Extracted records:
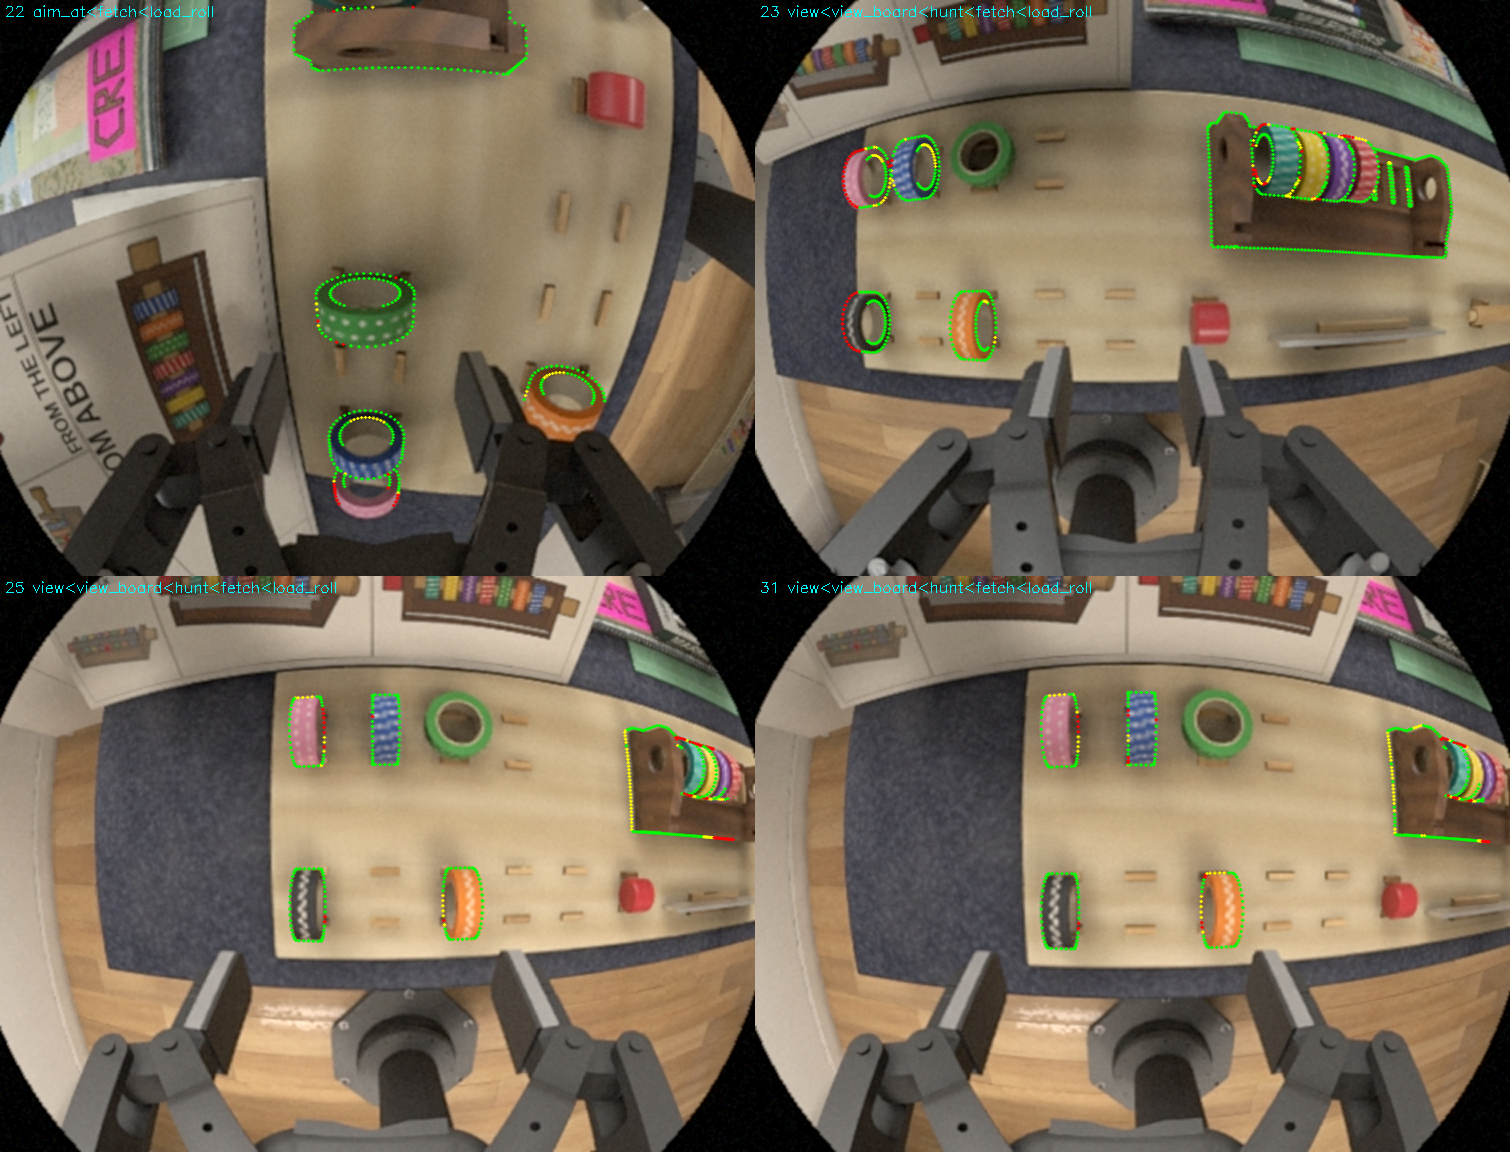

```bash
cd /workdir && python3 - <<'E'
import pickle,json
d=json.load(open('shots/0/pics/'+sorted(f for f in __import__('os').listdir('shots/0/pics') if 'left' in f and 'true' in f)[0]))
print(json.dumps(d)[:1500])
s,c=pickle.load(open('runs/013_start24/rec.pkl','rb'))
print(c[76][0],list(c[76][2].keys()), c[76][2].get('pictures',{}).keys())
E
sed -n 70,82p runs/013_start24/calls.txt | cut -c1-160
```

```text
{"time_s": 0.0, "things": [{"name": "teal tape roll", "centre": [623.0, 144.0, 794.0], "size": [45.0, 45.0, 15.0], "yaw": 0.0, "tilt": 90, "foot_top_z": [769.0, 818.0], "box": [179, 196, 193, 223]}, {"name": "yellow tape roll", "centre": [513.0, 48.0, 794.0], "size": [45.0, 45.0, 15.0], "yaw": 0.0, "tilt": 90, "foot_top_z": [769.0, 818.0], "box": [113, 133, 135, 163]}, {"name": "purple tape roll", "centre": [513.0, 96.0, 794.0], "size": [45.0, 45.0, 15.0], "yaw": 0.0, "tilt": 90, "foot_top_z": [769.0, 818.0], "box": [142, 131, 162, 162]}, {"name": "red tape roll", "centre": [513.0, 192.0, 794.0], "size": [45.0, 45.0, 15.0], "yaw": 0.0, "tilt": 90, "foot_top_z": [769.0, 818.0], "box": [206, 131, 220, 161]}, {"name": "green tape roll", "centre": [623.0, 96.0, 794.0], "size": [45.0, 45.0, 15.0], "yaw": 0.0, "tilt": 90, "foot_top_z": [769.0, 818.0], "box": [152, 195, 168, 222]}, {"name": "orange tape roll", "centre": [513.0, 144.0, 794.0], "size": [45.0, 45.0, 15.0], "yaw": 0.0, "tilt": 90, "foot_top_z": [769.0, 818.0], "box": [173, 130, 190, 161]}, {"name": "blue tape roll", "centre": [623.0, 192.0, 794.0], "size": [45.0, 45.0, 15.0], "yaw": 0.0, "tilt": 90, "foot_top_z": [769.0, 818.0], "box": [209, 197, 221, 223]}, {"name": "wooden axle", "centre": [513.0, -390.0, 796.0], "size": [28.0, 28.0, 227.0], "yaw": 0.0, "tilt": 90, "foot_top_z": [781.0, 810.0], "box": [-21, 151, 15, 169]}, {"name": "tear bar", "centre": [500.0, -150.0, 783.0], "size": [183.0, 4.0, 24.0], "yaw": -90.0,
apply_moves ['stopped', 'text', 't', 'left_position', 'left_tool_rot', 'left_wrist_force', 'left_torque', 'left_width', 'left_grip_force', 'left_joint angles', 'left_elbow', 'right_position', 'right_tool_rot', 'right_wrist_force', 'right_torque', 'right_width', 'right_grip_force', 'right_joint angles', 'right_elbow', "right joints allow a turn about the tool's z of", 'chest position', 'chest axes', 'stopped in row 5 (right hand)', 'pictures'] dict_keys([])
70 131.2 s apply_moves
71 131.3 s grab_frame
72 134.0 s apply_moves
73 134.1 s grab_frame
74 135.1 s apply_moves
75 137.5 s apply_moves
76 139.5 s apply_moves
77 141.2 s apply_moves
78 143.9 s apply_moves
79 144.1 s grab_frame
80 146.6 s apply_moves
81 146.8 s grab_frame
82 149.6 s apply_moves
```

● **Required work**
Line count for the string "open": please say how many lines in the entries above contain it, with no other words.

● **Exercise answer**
2